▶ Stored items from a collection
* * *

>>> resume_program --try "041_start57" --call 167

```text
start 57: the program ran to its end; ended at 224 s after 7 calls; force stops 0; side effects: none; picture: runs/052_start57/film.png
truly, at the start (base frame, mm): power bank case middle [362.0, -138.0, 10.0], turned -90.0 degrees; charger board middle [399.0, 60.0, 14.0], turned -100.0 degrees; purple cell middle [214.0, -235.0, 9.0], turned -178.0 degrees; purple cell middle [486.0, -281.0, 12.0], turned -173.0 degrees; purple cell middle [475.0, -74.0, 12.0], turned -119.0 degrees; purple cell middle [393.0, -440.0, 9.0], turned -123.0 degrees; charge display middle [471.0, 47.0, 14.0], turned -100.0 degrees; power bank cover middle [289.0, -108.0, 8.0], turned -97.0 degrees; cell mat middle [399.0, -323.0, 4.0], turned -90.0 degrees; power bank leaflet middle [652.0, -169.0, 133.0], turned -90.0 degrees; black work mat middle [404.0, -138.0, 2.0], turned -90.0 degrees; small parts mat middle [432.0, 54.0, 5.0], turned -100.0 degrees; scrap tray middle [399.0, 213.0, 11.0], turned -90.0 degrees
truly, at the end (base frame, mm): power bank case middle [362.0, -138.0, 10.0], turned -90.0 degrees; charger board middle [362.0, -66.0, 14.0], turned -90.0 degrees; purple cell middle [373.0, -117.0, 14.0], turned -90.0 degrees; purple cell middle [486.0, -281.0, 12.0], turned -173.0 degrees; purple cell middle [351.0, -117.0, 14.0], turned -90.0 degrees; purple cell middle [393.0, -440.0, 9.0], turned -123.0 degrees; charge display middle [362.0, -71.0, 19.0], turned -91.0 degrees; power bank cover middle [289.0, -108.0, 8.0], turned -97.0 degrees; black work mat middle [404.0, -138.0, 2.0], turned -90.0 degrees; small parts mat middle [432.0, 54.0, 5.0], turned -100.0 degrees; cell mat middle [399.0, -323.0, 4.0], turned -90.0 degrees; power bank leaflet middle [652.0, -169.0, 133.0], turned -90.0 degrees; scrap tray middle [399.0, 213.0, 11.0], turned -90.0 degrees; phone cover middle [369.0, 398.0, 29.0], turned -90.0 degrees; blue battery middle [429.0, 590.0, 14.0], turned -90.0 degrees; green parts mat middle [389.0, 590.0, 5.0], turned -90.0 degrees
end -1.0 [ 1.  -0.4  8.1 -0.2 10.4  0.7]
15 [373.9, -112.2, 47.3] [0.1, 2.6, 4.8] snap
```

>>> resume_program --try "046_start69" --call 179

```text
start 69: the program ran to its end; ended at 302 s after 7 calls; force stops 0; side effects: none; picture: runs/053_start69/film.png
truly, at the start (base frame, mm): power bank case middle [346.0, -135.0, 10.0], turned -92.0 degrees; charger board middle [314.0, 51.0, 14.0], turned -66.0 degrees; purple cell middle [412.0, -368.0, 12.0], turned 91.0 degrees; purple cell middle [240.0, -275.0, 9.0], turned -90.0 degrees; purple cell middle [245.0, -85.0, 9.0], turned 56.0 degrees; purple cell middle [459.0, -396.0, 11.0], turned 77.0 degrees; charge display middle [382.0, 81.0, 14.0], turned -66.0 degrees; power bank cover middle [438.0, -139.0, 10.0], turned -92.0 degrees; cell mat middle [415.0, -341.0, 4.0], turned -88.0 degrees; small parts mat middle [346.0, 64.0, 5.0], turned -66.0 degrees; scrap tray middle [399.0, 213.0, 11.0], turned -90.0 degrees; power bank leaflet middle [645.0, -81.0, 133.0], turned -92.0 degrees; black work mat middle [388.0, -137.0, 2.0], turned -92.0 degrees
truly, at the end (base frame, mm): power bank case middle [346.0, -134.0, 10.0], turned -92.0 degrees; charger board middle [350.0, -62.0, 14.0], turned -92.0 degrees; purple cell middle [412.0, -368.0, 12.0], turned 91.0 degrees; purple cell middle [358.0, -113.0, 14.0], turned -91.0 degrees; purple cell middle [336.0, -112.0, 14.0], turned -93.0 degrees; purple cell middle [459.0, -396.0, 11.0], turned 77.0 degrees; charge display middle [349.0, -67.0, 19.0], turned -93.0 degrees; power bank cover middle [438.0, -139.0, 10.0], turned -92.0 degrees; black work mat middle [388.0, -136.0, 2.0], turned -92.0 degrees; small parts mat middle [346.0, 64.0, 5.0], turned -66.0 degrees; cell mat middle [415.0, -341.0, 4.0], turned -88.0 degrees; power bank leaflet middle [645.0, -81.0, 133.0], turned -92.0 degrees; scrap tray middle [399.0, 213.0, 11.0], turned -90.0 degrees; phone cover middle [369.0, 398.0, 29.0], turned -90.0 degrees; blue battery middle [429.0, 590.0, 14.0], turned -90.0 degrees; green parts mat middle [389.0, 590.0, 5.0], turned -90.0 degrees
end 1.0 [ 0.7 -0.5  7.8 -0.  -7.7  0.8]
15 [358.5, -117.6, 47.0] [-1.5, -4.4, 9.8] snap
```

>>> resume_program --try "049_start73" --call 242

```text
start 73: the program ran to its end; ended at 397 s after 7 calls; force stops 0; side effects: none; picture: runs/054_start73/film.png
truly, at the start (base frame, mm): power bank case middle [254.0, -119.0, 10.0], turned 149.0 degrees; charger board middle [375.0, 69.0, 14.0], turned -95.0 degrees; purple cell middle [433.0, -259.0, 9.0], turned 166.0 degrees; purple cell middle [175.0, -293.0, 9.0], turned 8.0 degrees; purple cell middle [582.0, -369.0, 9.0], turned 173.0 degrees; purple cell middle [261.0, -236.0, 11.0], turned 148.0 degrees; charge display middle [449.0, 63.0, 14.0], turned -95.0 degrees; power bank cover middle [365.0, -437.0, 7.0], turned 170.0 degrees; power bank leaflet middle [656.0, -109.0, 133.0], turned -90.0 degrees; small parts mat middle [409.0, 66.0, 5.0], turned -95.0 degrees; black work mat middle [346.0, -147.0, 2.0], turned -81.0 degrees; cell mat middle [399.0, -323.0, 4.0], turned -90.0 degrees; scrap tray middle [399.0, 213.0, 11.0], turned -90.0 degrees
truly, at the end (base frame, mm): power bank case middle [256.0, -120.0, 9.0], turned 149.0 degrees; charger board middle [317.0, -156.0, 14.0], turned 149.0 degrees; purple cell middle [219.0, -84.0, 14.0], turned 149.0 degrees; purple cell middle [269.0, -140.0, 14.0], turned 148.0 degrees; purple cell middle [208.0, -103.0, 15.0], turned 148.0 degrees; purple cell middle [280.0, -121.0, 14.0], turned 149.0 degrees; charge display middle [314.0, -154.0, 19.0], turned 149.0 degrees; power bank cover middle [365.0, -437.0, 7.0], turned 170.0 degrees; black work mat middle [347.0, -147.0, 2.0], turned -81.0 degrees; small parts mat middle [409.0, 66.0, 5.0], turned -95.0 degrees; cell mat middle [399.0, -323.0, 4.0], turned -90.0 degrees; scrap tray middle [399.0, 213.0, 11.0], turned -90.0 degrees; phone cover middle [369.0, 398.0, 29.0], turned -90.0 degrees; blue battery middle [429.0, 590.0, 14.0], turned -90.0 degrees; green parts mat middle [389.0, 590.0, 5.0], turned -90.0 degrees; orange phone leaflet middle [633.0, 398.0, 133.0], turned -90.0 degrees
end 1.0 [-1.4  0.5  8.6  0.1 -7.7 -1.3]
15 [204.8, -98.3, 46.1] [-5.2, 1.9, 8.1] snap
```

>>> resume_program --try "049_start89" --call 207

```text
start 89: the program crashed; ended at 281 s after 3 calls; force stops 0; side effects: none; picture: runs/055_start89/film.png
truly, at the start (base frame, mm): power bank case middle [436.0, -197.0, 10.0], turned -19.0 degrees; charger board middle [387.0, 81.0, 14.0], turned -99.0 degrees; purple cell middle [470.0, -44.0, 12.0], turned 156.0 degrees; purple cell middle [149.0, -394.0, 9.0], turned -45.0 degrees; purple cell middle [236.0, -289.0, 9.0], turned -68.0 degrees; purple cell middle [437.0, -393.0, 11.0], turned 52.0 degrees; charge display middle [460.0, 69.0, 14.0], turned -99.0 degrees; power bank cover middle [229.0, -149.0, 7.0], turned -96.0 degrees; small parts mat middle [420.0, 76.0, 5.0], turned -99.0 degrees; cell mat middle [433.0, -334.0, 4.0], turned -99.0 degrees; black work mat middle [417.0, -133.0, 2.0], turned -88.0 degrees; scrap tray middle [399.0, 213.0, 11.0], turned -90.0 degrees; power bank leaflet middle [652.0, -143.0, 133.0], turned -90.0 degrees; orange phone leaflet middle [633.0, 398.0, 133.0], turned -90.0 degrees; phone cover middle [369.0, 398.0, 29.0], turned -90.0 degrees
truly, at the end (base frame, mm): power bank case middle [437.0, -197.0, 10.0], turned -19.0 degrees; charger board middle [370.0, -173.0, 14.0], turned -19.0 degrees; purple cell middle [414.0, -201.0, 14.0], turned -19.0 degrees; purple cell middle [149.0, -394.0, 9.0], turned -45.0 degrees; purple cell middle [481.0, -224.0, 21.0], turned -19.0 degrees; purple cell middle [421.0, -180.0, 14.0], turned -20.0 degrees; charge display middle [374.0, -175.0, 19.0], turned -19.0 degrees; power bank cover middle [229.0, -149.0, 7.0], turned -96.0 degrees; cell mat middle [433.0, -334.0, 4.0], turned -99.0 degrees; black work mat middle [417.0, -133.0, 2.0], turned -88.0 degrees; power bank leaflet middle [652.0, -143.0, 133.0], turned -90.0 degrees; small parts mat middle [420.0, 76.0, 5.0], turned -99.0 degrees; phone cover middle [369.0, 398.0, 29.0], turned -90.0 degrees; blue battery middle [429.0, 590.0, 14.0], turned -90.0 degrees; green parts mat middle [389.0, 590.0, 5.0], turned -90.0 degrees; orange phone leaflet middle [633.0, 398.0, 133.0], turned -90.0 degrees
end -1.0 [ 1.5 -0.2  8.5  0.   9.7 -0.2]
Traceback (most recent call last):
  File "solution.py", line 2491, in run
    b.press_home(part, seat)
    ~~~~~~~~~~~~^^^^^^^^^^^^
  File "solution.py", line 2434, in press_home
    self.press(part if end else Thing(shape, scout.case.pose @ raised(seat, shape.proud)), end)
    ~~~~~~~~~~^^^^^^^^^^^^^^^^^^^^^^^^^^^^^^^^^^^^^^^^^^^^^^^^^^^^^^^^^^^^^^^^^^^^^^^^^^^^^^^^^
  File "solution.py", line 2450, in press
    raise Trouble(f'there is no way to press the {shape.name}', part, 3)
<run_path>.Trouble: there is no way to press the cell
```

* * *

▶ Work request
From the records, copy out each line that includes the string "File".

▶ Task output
  File "solution.py", line 2491, in run
  File "solution.py", line 2434, in press_home
  File "solution.py", line 2450, in press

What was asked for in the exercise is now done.